We deployed the float to measure how much ocean heat was reaching the rapidly changing Totten Glacier, which holds a volume of ice equivalent to 3.5 metres of global sea-level rise. Our previous work had shown enough warm water was reaching the base of the ice shelf to drive the rapid melting.

To our disappointment, the float soon drifted away from Totten. But it reappeared near another ice shelf also currently losing ice mass and potentially at risk of melting further: the Denman Glacier. This holds ice equivalent to 1.5m of global sea-level rise.

The configuration of the Denman Glacier means it could be potentially unstable. But its vulnerability was difficult to assess because few ocean measurements had been made. The data from the float showed that, like Totten Glacier, warm water could reach the cavity beneath the Denman ice shelf.

Our float then disappeared under ice and we feared the worst. But nine months later it surfaced again, having spent that time drifting in the freezing ocean beneath the Denman and Shackleton ice shelves. And it had collected data from places never measured before.

The Denman Glacier in east Antarctica. Pete Harmsen, CC BY-ND

Why measure under ice?

As glaciers flow from the Antarctic continent to the sea, they start to float and form ice shelves.
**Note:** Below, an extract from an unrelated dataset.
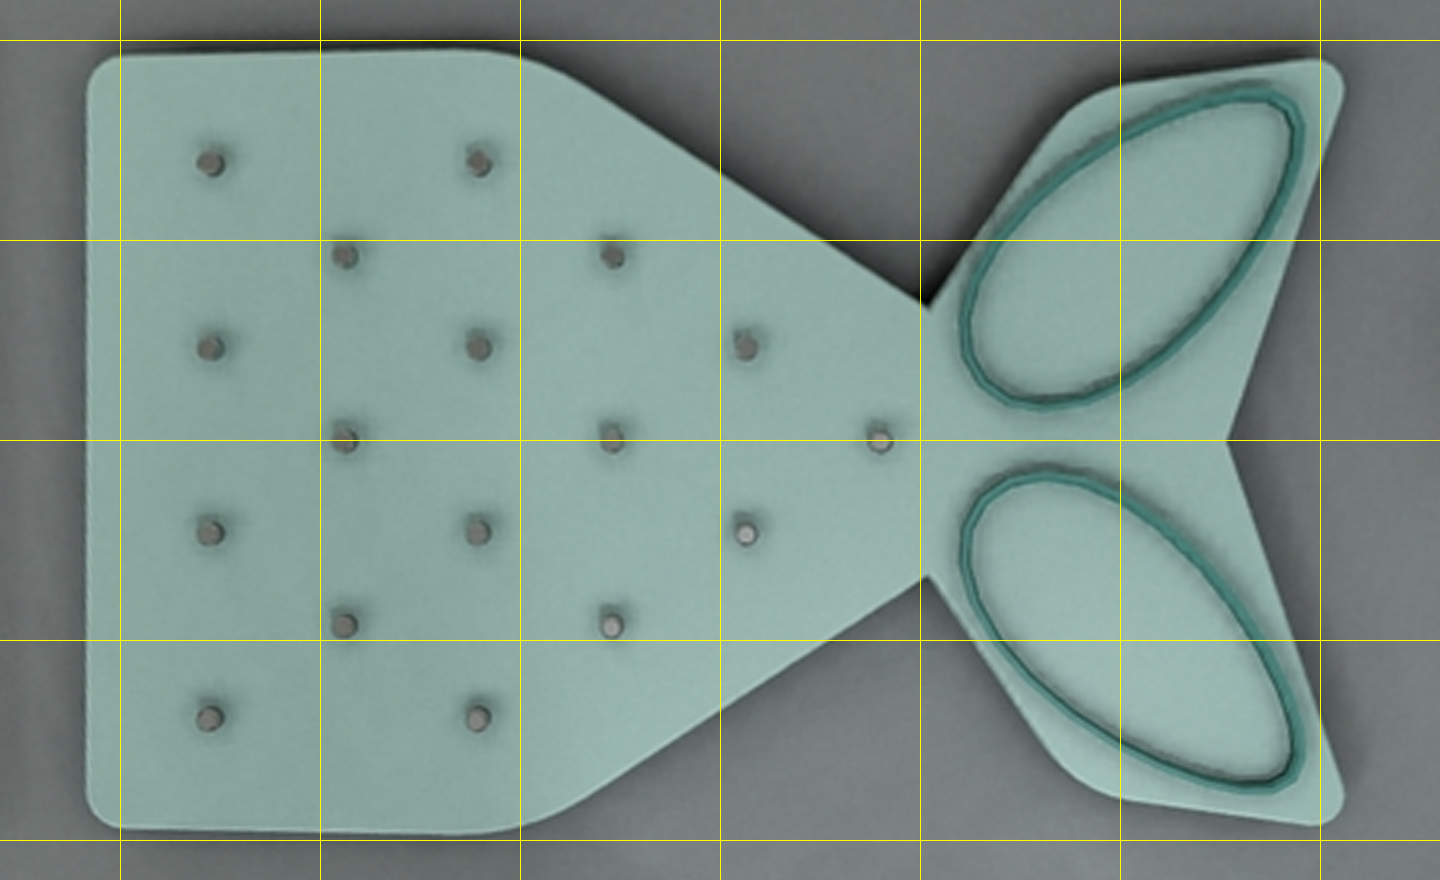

These shelves act like buttresses, resisting the flow of ice from Antarctica to the ocean. But if the giant ice shelves weaken or collapse, more grounded ice flows into the ocean. This causes sea level to rise.

What controls the fate of the Antarctic ice sheet – and therefore the rate of sea-level rise – is how much ocean heat reaches the base of the floating ice shelves. But the processes that cause melting in ice-shelf cavities are very challenging to observe.

Ice shelves can be hundreds or thousands of metres thick. We can drill a hole through the ice and lower oceanographic sensors. But this is expensive and rarely done, so few measurements have been made in ice-shelf cavities.

The Denman and Shackleton glaciers. NASA, CC BY-ND

What the float found

During its nine-month drift beneath the ice shelves, the float collected profiles of temperature and salinity from the seafloor to the base of the shelf every five days. This is the first line of oceanographic measurements beneath an ice shelf in East Antarctica.

There was only one problem: because the float was unable to surface and communicate with the satellite for a GPS fix, we didn’t know where the measurements were made. However, it returned data that provided an important clue. Each time it bumped its head on the ice, we got a measurement of the depth of the ice shelf base. We could compare the float data to satellite measurements to work out the likely path of the float beneath the ice.

These measurements showed the Shackleton ice shelf (the most northerly in East Antarctica) is, for now, not exposed to warm water capable of melting it from below, and therefore less vulnerable.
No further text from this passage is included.